Embalagem em que as flores produzidas pela Bedrocan são dispensadas aos pacientes. Fonte: Bedrocan.

O que contribuiu muito para minha contratação na Bedrocan foi o fato de ter sido selecionado para participar da Medicinal Cannabis Masterclass, um evento que acontecia todo ano na Holanda, na cidade de Leiden. O evento na época era extremamente concorrido, você tinha que enviar seu currículo e carta de motivação, além de fazer uma entrevista por Skype com o Dr. Arno Hazekamp, organizador da Masterclass e desde então meu amigo. No ano que fui selecionado ele recebeu mais de 10 mil applications, destes ele selecionou apenas 20 participantes dos mais diversos países (se me lembro bem eram Índia, Canadá, Bélgica, Israel, Estônia, Irlanda, Holanda, Argentina, Brasil, e mais alguns). O evento era de uma semana totalmente imersiva aprendendo sobre todos os aspectos da indústria da Cannabis medicinal e visitando algumas áreas na Holanda. No ano seguinte participei de uma Reunion que trouxe todos os participantes de todas as edições do evento, além de convidados, e marcou o fim do formato que era proposto. Desde então as Masterclasses se tornaram um pouco mais comerciais e realizadas por contrato, porém a qualidade segue a mais alta.

Minha página de apresentação no livro do evento, em 2017. Cada um dos 20 participantes tinha uma semelhante para que todos se conhecessem antes do início das aulas. Atentem para o tom “sonhador” do meu discurso, olhando em retrospecto, acho que consegui atingir meu objetivo.

Desde que eu sai da empresa, na metade de 2018, tenho trabalhado como consultor, obviamente internacional pela impossibilidade de trabalhar aqui, para empresas e grupos de investidores que desejam entrar no ramo ou que já estão operando mas precisam de um “extra pair of hands” para ajudar a desenhar o modelo de negócios e planejar sua produção.
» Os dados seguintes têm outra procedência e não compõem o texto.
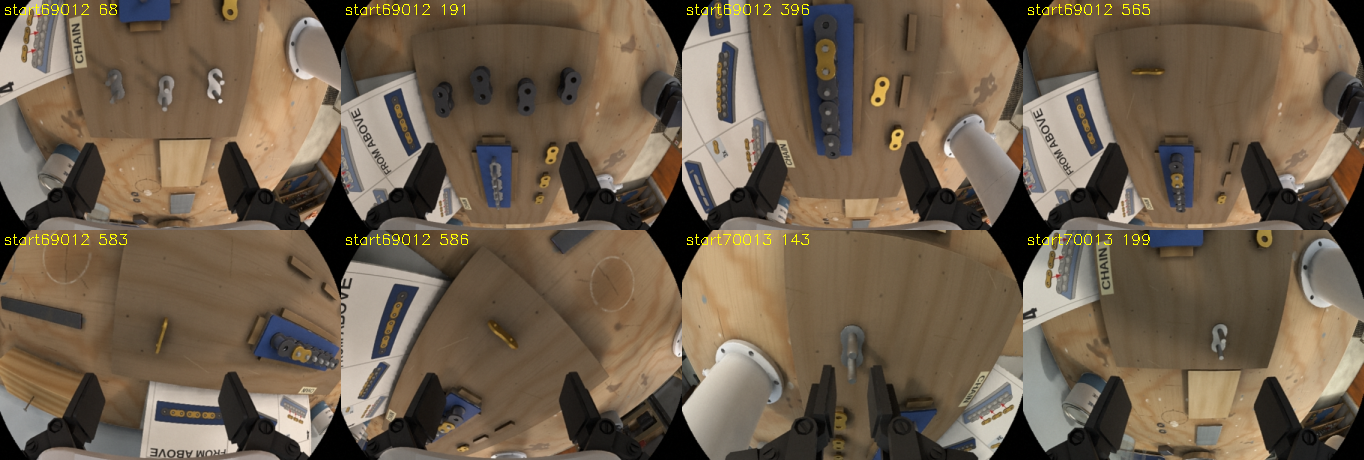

Por eu ser Engenheiro Agrônomo de formação, a primeira conclusão óbvia é que quando eu presto uma consultoria para uma empresa ou grupo de investidores que deseja atuar no mercado canábico mundial, eu falo de métodos de produção, estufas, cultivos indoor, luzes, nutrientes, controle de pragas, etc. Sim, isso é verdade, muito do que eu faço envolve planejar esse tipo de coisa, normalmente em escala industrial, o que requer uma visão dos processos muito maior do que um grow caseiro (o que leva muitos amigos meus growers a ficarem bravos comigo por que meus conselhos sobre grows caseiros não são lá muito detalhados...). Isso sem falar no planejamento financeiro necessário, comprar duas lâmpadas para ter na sua tenda de cultivo em casa é uma coisa, planejar uma facility com salas de 2500 lâmpadas requer um nível de detalhe técnico bastante superior, pois qualquer dimensionamento mal planejado faz o meu cliente gastar substancialmente mais com energia elétrica no final do mês, e se ele não estiver lucrando, eu também passo fome.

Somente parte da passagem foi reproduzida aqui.